今天晚上的战役异常惨烈,若非明月书院四周环境幽静,只怕是闹得整个明月镇都晓得了。
因为呼延傲菡与苏九祸两人伤势严重,风宸当机立断先给止住了血,再把人送去苏府进一步治疗。
明月书院这一头则由柳韵语负责带人善后。
回苏府的路上,风宸负责断后。忽然间他停下了脚步,往后面看了一会。
没人,只有一望无际的黑暗,沉沉的快要把人吞没。
风宸略略皱了眉,随后转过身追上队伍。
也许,是他多虑了。
然而就在那沉沉的黑暗里,有数十人先后倒下,死状极惨。
直到最后一人不甘心的咽了气,掐住他脖子的那双手才松开。
尸体倒在地上出轻微的响动,在他们倒下去的地方,开出大朵大朵的血色之花。
像是献给神的祭品。
晚风撩起男子一截描了蓝色暗纹的袍子,月光下,一双妖异之至的紫眸慢慢显露了出来,眉心的红莲悄然盛放。
莲,本是侍奉佛前,沐浴香火,普渡众生之物。
而红莲,则是盛开在忘川河内,以鲜血浇灌而成,性邪,嗜血。
男子慢慢平息周身嗜血的气息,又恢复了往日温润如玉的模样,朝某个地方看了看。这才使了轻功就消失在原地。可背后的那些尸体,一地的鲜血,都代表他曾经来过。
“谁伤你,我便毁了谁。”
苏府内。
容离本来养好了伤就打算继续出去干老本行,但是不知道什么原因成天在明月镇溜达,有时踏月归来。
因为是主子的事儿所以众人都不会多嘴,然而这晚容离正在自己的房间里翻来覆去的找东西之时,只看见外头灯火大亮,脚步声匆忙。
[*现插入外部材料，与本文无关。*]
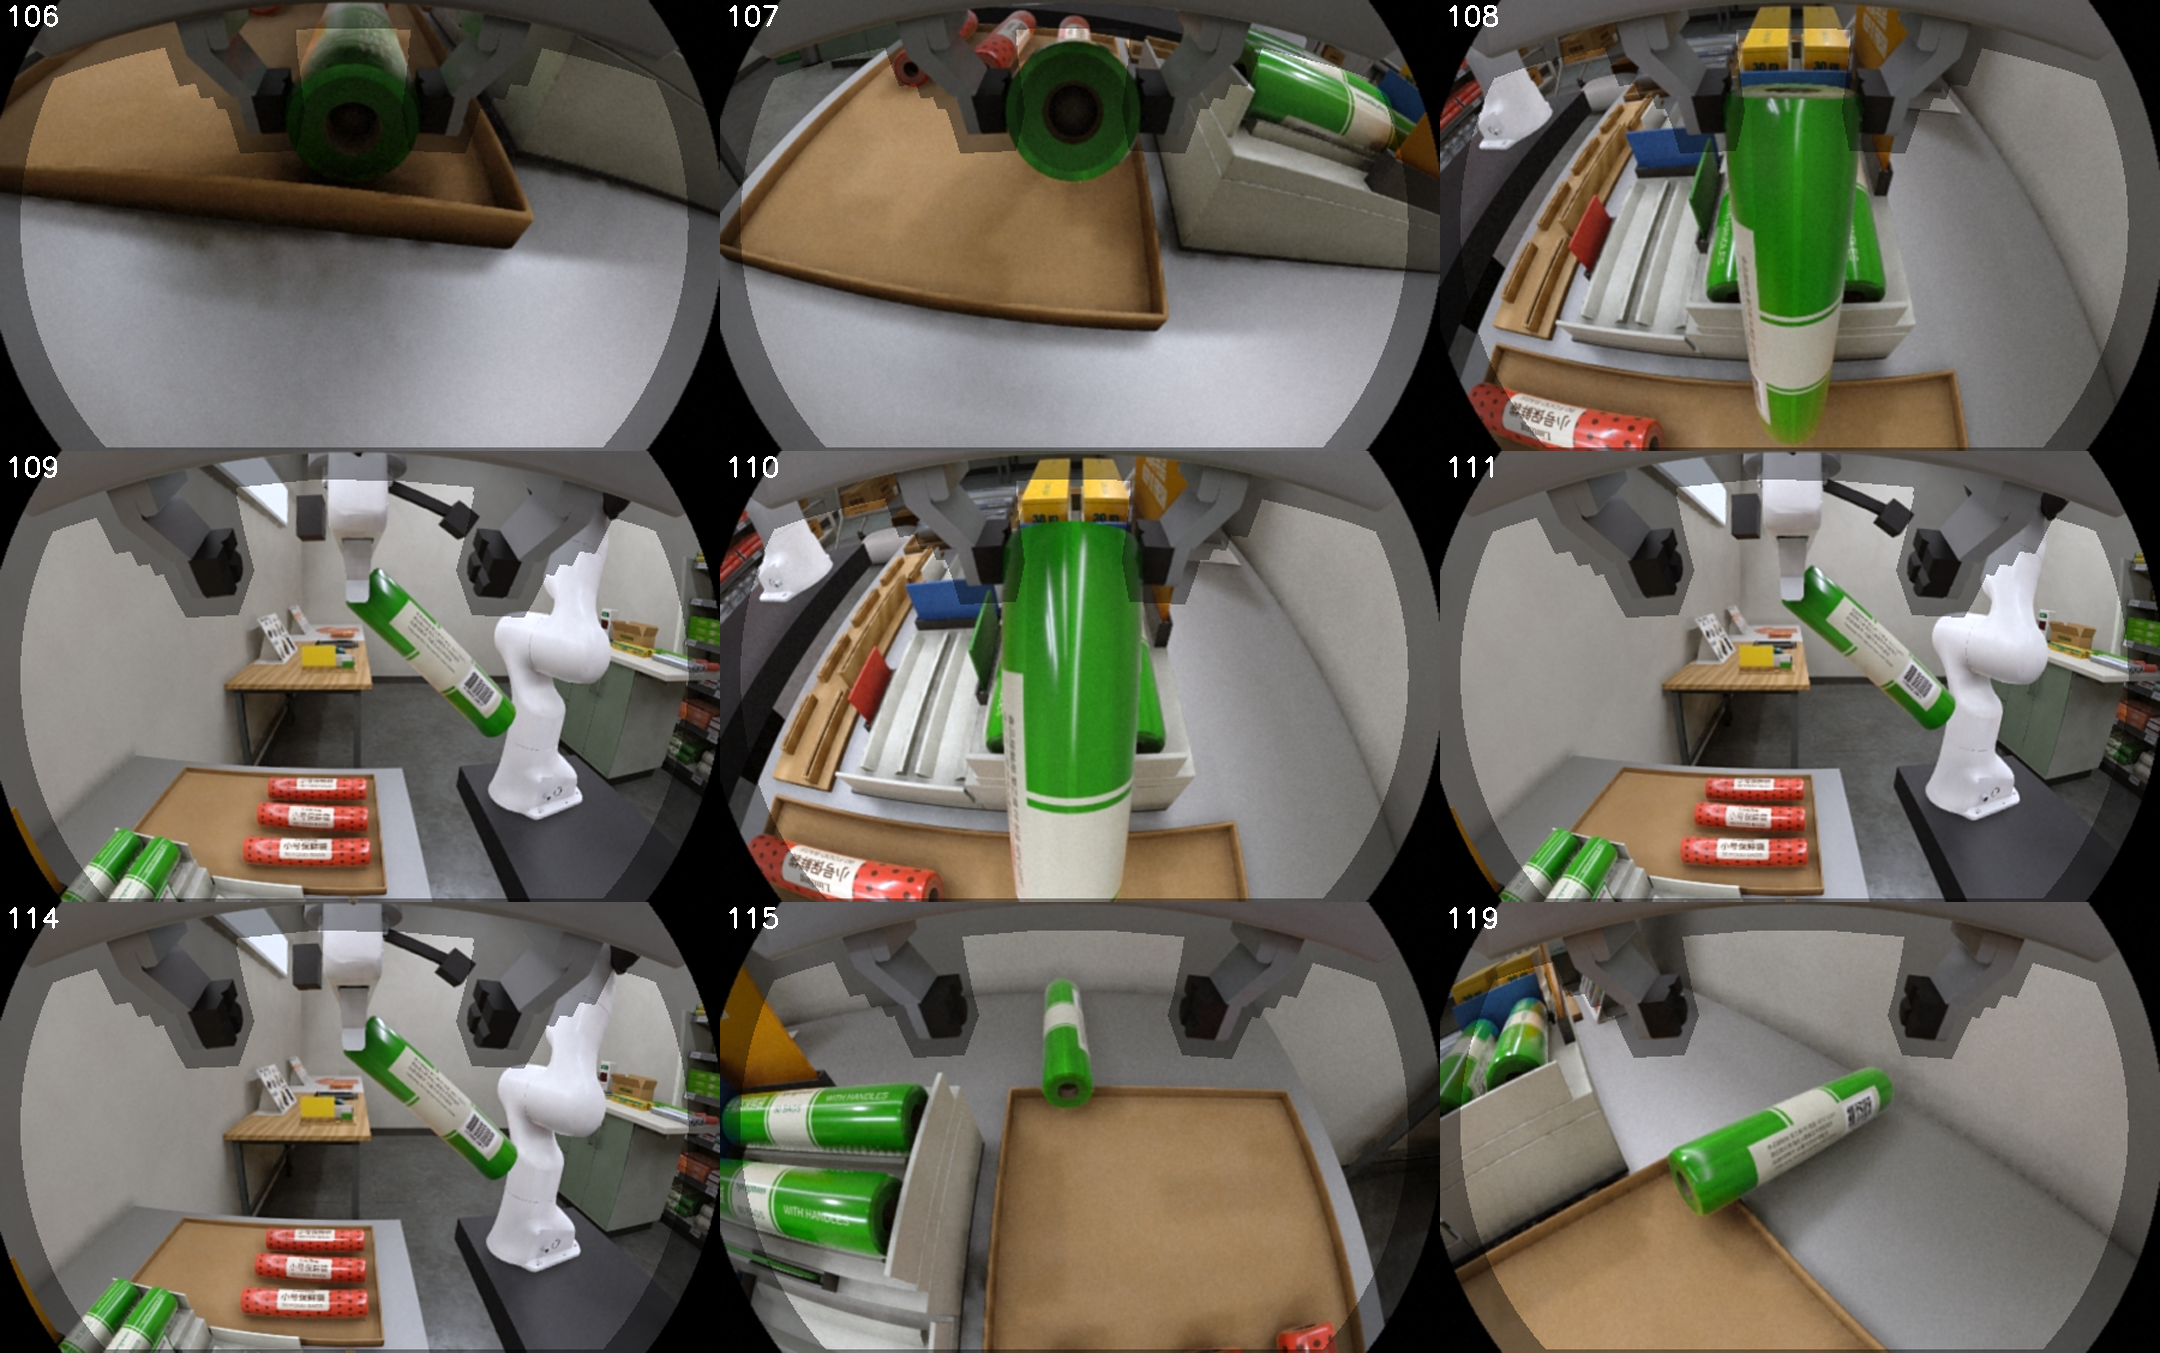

容离正要出去问个究竟,忽然有人来报,说苏九祸与呼延傲菡都受了重伤,现在风公子正在外头等他过去。
容离:我一个神偷,又不会治病,让他过去做什么……
不过腹诽归腹诽,自家师父受了重伤,不管什么情况还得去看看。
想到这儿,容离立马赶了过去。
因为风宸是男的,所以处理外伤这种事交给了沉檀糯米。容离赶过来的时候,正好看见风宸站在屋外,周身冷气大开,三尺之内无人靠近。
“风公子。”
风宸朝容离点点头,后者暗自搓了搓衣袖下的鸡皮疙瘩。
这位可是冷的要命了。
风宸冷着一张脸,也不拐弯抹角,直截了当的道:
“把你手里的天山雪莲拿出来。”
容离也不迟疑,知道里头自家的师父等着救命。二话不说,迅速回了房间内前去亲自取了出来。
将一个描金的木盒交给风宸,后者打开来看了看,果真是上好的天山雪莲。
风宸亲自拿了这药材去后头煎药,留下容离一人守在此处,直到东方鱼肚白。
扎了针又服了药,不多时,苏九祸与呼延傲菡悠悠转醒。
苏九祸醒来的时候大脑有些混沌,嘴里残留着药汤子的苦涩味,惹得她皱了皱眉。
呼延傲菡醒转过来的时候风宸已经在给她自己诊脉,现在苏九祸这儿只有沉檀糯米一人在忙来忙去。
“三……咳咳,三师父。”
苏九祸觉得喉咙痛,下巴也痛的厉害,忍不住咳了几声。沉檀糯米见苏九祸醒来,一脸喜色,不忘朝外头吩咐道:
“把熬的浓浓的鸡米羹端过来,寨主醒了,这会子怕是饿了,要快!”
“是。”
不多时,一碗香味四溢的鸡米羹并几样小菜端了上来。
苏九祸正要自己吃,不料动一下身上都觉得疼,只好老老实实的让沉檀糯米一勺子一勺子给喂了。
刚刚吃完一碗鸡米羹,风宸提了药箱前来。
给吃饱喝足的某个人诊过脉,风宸刷刷的写下几张药方子让人前去抓药,动作行云流水,一气呵成。
“二师父,大师父怎么样了。”
苏九祸下巴上被卫子玄掐出一圈儿青紫,差点被生生捏碎了那块的骨头。虽然抹了药膏,但是每次苏九祸开口说话还是感觉挺痛的。
风宸正收了药箱,闻言头也不抬道:
“你还是担心一下你自己,昨天晚上不要命了是不是,竟然擅自催动秘法强行提升内力!”
说到最后,风宸几乎是恼火得很。
屋内一时间静了静,苏九祸摸摸绑了纱布的右手,暗自叹了口气,低下头不敢面对某个人的怒火道:
“二师父我错了……”
风宸口中的秘法则是以心头血为媒介,强制将自身内力翻一倍,只不过此法后遗症颇为严重,轻者十五天之内不得动武,重者连命也会丢了。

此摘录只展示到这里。